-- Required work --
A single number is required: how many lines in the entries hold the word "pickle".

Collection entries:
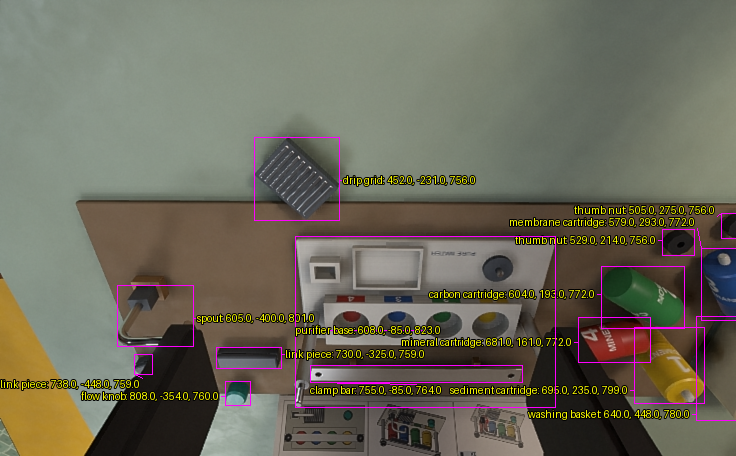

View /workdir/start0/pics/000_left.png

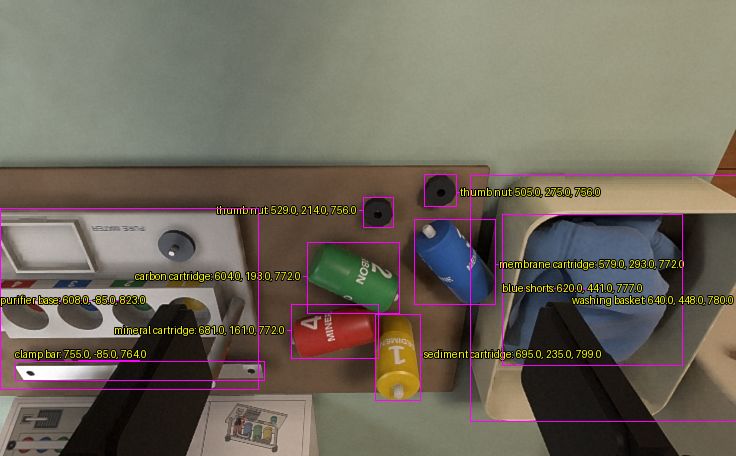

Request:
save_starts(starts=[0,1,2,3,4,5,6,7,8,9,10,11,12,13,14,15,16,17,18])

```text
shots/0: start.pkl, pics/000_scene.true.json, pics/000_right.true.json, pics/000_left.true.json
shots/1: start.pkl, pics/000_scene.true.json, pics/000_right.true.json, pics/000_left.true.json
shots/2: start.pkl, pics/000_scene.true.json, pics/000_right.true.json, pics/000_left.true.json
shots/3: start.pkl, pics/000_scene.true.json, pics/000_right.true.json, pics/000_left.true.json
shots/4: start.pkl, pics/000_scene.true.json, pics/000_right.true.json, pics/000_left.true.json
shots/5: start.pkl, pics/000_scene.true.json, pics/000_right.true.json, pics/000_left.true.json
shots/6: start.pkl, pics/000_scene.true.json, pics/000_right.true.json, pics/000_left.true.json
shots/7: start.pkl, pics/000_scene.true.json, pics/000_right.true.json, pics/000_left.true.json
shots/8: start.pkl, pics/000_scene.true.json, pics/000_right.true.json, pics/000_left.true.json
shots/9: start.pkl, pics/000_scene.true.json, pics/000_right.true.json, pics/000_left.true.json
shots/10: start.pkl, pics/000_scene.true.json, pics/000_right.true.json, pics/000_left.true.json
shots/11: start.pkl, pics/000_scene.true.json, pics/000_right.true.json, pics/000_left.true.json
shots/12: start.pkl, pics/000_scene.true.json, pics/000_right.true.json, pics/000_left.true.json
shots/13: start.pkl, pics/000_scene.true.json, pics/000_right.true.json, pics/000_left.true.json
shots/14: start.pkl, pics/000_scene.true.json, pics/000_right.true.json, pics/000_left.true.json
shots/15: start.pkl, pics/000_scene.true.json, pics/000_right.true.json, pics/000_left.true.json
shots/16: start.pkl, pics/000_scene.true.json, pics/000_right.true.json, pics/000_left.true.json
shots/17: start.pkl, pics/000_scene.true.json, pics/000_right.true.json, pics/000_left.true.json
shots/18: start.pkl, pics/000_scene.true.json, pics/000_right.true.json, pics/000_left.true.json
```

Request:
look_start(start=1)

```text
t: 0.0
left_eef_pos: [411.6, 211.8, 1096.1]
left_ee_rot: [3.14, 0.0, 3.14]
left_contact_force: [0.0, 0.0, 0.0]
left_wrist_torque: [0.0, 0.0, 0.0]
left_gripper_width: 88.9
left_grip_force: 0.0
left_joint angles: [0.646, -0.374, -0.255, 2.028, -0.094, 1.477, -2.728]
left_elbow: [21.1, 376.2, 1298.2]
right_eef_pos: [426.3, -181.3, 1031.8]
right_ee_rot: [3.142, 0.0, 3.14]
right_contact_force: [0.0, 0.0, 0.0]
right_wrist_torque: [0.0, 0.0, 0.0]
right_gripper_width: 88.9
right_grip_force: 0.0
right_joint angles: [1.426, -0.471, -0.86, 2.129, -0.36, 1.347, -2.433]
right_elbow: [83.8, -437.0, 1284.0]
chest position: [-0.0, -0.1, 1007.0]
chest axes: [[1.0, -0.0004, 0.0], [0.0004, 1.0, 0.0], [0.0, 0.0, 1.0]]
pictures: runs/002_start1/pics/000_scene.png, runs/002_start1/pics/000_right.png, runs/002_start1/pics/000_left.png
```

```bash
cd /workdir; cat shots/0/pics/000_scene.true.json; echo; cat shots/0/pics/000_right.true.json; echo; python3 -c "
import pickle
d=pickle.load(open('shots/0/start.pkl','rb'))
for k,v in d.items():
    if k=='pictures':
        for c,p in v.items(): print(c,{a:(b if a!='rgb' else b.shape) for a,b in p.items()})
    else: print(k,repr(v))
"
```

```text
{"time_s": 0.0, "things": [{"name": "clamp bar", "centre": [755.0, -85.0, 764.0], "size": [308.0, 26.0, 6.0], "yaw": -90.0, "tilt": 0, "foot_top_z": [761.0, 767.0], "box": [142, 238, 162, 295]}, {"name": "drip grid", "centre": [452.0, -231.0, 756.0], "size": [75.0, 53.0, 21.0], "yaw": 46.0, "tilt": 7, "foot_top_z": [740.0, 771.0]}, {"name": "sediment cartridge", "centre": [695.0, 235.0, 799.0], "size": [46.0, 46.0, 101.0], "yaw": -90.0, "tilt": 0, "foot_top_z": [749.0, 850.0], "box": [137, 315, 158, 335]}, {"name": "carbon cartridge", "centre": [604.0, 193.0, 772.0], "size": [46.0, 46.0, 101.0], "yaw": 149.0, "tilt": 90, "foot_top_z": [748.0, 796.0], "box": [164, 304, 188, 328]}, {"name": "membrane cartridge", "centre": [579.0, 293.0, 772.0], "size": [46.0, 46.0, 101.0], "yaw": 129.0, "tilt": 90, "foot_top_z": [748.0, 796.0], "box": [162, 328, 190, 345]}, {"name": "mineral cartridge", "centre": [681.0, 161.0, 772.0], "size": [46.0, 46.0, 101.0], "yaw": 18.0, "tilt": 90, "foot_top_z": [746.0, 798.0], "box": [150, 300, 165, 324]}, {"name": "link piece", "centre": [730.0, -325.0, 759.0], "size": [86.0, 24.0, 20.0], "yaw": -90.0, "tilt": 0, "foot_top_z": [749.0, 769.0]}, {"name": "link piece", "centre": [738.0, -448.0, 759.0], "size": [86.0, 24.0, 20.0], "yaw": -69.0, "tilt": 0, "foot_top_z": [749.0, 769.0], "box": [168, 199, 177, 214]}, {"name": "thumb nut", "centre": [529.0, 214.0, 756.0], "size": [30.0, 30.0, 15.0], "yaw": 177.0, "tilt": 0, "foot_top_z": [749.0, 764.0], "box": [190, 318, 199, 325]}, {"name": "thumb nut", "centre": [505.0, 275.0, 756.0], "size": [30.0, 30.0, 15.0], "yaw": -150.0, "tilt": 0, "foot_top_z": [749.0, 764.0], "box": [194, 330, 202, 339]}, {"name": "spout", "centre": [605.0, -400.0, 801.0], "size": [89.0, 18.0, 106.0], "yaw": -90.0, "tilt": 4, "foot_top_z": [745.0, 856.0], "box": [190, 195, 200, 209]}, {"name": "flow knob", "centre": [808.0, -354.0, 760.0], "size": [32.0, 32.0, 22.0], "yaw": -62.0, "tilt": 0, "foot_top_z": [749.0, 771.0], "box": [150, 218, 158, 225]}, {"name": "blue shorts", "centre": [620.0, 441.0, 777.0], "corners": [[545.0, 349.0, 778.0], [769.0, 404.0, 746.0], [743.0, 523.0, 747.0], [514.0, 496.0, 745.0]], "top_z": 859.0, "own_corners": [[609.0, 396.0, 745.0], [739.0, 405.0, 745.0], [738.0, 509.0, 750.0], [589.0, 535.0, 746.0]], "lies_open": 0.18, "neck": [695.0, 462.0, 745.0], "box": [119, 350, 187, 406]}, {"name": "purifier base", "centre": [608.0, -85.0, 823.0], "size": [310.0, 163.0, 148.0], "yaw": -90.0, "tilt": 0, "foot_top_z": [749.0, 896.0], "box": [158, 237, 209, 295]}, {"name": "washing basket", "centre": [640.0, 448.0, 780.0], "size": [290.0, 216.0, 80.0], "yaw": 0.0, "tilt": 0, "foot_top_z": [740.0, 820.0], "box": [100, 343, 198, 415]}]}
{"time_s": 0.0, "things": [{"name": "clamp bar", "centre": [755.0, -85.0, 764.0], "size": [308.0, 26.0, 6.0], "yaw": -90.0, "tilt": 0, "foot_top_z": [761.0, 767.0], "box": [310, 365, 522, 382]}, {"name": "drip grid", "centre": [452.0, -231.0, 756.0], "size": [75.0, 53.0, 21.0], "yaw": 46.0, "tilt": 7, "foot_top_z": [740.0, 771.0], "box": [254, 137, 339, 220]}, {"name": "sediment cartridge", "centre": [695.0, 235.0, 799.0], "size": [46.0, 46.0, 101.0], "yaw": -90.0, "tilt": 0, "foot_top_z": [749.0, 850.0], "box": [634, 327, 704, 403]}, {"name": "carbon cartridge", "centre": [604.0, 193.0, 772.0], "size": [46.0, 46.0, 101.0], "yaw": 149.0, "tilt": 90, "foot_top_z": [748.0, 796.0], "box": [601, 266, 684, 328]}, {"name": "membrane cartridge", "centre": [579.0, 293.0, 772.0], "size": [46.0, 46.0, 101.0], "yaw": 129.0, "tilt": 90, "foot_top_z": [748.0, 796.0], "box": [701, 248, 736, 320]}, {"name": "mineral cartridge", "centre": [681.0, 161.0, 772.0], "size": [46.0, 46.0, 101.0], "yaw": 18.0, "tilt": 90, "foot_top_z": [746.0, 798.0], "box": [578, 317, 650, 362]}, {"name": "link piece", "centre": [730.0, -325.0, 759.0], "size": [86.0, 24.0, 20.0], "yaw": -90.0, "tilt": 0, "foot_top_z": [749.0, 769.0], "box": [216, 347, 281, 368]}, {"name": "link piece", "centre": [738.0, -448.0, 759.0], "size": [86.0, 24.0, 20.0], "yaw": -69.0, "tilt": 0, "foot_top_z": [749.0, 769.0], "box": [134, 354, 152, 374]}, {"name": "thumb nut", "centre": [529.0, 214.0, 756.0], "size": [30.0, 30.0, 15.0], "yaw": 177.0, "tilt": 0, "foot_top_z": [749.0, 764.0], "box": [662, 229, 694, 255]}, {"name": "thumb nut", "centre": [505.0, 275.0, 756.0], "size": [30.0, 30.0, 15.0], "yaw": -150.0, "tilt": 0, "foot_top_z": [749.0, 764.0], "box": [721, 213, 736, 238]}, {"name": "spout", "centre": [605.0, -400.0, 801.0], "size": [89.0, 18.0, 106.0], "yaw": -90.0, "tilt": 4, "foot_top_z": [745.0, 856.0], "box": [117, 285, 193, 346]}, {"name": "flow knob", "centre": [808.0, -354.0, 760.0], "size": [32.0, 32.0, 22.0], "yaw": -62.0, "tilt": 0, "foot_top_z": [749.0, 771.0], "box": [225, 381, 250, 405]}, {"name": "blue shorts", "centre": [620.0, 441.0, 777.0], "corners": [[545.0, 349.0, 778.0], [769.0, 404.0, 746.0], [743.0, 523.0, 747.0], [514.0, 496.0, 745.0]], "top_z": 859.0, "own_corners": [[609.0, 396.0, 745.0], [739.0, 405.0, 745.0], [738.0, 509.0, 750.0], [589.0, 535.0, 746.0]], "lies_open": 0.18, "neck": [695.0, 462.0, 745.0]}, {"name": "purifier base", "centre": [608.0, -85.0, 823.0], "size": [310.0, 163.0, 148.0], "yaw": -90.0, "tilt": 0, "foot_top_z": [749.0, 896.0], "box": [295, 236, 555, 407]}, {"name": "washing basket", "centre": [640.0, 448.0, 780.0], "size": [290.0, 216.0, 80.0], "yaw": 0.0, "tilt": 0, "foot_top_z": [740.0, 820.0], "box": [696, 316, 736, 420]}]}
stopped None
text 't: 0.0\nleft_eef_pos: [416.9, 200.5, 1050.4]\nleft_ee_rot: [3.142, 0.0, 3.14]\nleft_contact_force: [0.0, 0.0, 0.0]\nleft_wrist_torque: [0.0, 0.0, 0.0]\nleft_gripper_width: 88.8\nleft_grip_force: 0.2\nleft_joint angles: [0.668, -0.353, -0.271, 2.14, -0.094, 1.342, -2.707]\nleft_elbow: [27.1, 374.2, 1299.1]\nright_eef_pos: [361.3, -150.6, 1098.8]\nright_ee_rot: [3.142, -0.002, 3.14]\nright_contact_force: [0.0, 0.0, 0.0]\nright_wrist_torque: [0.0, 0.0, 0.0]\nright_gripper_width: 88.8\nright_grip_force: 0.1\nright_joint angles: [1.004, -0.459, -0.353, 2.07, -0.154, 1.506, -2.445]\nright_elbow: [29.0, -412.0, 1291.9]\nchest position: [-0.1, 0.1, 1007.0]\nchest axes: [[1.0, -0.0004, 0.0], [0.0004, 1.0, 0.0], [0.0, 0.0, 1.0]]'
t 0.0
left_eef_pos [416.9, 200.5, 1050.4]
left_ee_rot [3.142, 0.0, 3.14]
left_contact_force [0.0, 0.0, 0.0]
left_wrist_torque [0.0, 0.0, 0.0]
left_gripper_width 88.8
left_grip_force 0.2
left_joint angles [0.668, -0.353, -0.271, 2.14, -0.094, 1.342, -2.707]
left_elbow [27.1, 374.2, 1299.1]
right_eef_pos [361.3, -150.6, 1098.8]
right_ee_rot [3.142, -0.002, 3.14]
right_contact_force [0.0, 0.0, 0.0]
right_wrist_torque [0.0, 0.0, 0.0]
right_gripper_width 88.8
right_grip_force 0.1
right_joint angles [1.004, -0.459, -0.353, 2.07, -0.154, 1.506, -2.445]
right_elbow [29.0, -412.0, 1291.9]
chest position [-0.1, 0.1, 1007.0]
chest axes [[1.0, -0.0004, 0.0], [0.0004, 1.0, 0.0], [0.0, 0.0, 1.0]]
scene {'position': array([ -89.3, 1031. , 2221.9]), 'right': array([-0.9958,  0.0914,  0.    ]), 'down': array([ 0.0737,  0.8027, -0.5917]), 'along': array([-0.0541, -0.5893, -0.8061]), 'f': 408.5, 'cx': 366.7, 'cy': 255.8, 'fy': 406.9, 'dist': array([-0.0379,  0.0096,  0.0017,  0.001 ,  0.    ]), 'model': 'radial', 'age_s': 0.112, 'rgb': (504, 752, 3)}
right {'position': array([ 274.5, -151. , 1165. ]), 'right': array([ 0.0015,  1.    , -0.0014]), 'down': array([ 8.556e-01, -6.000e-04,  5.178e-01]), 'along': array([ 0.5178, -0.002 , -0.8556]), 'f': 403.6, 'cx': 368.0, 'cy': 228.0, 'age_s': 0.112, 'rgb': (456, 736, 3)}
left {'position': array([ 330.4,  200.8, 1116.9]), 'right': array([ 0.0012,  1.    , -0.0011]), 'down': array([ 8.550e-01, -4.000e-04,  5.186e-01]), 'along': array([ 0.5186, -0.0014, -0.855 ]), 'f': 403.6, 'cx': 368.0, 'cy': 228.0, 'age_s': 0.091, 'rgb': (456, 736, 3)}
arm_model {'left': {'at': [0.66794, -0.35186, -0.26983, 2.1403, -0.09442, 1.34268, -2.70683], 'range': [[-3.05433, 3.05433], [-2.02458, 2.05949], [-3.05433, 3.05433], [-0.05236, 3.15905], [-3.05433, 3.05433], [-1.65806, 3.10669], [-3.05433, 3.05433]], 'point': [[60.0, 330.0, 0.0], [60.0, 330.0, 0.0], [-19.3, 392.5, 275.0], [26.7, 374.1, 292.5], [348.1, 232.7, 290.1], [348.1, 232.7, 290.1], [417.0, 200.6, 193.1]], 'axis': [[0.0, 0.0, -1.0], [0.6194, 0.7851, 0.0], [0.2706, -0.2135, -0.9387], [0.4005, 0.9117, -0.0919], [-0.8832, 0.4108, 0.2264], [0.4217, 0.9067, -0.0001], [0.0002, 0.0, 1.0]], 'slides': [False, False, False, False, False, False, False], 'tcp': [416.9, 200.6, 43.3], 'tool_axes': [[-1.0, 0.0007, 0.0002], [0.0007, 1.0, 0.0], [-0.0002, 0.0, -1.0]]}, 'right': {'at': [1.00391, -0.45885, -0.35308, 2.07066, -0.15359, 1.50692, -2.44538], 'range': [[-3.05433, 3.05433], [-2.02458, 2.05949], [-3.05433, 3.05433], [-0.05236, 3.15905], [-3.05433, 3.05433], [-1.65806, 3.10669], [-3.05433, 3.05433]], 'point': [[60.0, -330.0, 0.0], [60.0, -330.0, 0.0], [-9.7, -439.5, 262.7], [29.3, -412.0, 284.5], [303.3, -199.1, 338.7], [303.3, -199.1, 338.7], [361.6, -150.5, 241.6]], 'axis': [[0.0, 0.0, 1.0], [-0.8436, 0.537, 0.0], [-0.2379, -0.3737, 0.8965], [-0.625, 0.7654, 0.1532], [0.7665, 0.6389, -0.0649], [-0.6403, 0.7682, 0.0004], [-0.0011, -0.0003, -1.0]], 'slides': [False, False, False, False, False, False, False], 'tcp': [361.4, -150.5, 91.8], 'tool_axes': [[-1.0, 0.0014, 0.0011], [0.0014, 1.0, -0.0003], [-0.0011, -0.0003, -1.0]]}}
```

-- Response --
2